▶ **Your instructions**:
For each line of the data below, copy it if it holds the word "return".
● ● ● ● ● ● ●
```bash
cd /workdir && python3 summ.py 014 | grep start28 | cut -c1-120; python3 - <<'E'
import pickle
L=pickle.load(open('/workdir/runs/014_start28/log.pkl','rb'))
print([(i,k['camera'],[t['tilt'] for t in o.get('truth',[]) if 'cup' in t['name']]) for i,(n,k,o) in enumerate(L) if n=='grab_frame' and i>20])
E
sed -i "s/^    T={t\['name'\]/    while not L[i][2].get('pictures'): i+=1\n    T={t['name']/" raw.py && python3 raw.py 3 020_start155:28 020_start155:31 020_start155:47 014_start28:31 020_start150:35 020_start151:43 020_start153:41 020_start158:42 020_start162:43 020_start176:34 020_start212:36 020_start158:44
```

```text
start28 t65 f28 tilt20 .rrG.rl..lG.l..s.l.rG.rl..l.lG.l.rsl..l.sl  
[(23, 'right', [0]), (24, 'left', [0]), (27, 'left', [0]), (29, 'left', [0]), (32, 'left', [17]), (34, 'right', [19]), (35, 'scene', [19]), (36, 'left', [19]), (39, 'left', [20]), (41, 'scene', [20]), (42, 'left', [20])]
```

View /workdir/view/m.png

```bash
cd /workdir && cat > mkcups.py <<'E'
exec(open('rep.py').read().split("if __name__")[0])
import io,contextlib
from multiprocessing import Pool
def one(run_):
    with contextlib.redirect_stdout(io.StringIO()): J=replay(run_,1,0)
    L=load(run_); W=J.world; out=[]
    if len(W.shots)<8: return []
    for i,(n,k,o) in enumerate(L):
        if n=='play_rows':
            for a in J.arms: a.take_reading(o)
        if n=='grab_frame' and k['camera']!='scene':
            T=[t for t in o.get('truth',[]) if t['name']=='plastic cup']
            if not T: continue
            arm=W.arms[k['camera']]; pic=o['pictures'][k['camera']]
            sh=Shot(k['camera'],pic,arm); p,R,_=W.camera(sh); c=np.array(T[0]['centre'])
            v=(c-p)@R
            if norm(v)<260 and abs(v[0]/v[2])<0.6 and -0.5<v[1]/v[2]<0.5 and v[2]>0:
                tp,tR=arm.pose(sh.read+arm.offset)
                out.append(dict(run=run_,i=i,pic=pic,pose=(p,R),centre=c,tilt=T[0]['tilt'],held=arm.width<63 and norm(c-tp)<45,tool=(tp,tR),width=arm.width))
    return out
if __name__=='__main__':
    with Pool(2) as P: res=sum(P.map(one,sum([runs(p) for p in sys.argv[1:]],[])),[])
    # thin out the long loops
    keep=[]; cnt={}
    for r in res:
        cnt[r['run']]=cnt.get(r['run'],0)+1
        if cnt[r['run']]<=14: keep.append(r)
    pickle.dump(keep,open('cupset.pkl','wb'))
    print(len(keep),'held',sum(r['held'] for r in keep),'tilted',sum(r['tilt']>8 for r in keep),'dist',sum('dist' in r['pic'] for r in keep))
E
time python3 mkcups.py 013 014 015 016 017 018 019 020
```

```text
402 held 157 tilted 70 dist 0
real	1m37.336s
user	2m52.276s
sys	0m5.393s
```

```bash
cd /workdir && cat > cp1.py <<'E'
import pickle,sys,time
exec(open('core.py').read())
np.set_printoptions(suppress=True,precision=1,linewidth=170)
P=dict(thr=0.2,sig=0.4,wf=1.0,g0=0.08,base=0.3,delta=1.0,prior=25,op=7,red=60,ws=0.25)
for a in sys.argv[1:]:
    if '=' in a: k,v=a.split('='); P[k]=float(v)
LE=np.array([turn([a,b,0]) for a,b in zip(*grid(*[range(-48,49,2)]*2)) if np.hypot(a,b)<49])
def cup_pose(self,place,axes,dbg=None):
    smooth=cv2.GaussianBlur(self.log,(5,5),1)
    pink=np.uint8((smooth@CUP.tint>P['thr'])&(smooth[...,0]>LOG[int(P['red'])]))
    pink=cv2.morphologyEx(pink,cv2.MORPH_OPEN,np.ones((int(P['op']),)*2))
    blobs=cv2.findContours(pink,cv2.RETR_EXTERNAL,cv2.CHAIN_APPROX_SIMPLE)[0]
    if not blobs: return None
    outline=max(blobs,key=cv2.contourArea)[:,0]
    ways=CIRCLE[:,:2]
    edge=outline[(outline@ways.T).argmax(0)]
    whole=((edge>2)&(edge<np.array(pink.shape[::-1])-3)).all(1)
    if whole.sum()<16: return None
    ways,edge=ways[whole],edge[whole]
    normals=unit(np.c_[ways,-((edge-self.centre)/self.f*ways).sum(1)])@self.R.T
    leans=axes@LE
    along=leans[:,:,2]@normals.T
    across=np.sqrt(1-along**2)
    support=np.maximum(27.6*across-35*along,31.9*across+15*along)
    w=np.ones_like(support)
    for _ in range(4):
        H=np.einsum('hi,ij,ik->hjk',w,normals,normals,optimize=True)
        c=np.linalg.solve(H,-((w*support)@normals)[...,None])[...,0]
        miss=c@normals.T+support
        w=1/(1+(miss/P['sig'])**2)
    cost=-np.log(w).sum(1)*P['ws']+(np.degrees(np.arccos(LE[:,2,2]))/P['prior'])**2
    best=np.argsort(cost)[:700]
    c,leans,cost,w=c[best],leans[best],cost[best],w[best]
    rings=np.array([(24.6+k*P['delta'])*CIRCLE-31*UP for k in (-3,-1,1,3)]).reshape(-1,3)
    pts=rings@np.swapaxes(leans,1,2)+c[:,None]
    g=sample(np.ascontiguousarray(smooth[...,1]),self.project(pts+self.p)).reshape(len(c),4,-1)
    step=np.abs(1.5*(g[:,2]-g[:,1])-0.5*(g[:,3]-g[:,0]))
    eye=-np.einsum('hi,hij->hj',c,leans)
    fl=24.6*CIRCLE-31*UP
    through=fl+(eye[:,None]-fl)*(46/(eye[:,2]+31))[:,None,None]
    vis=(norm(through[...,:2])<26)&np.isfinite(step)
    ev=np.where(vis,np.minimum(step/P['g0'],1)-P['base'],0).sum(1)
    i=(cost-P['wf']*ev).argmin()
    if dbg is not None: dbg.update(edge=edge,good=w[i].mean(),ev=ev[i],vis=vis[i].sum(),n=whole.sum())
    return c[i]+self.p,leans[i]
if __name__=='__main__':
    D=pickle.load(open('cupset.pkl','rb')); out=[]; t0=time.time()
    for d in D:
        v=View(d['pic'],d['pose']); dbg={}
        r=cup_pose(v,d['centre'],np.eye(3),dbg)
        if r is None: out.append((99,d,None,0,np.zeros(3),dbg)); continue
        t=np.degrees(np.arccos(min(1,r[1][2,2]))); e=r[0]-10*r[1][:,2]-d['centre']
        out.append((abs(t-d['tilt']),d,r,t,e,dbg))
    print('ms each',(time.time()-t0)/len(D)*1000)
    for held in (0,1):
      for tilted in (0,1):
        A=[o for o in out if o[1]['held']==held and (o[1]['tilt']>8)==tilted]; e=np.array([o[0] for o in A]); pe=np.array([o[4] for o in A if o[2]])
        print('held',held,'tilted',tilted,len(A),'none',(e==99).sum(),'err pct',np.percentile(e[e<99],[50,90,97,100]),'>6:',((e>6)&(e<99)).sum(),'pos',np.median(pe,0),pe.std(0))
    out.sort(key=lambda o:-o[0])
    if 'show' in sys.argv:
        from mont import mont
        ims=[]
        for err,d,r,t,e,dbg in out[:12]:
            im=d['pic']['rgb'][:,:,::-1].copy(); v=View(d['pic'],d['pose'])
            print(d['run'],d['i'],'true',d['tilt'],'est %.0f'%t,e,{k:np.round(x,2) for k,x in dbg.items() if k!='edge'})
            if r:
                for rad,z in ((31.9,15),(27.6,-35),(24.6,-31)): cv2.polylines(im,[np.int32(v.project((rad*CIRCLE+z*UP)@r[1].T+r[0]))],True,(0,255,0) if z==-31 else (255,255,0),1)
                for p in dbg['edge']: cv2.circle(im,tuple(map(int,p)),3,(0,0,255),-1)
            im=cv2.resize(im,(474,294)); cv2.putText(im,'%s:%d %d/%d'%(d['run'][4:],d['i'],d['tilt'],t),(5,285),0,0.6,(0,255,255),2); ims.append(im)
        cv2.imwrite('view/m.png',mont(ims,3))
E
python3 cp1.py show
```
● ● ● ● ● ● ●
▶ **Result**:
    if len(W.shots)<8: return []
    return out
    if not blobs: return None
    if whole.sum()<16: return None
    return c[i]+self.p,leans[i]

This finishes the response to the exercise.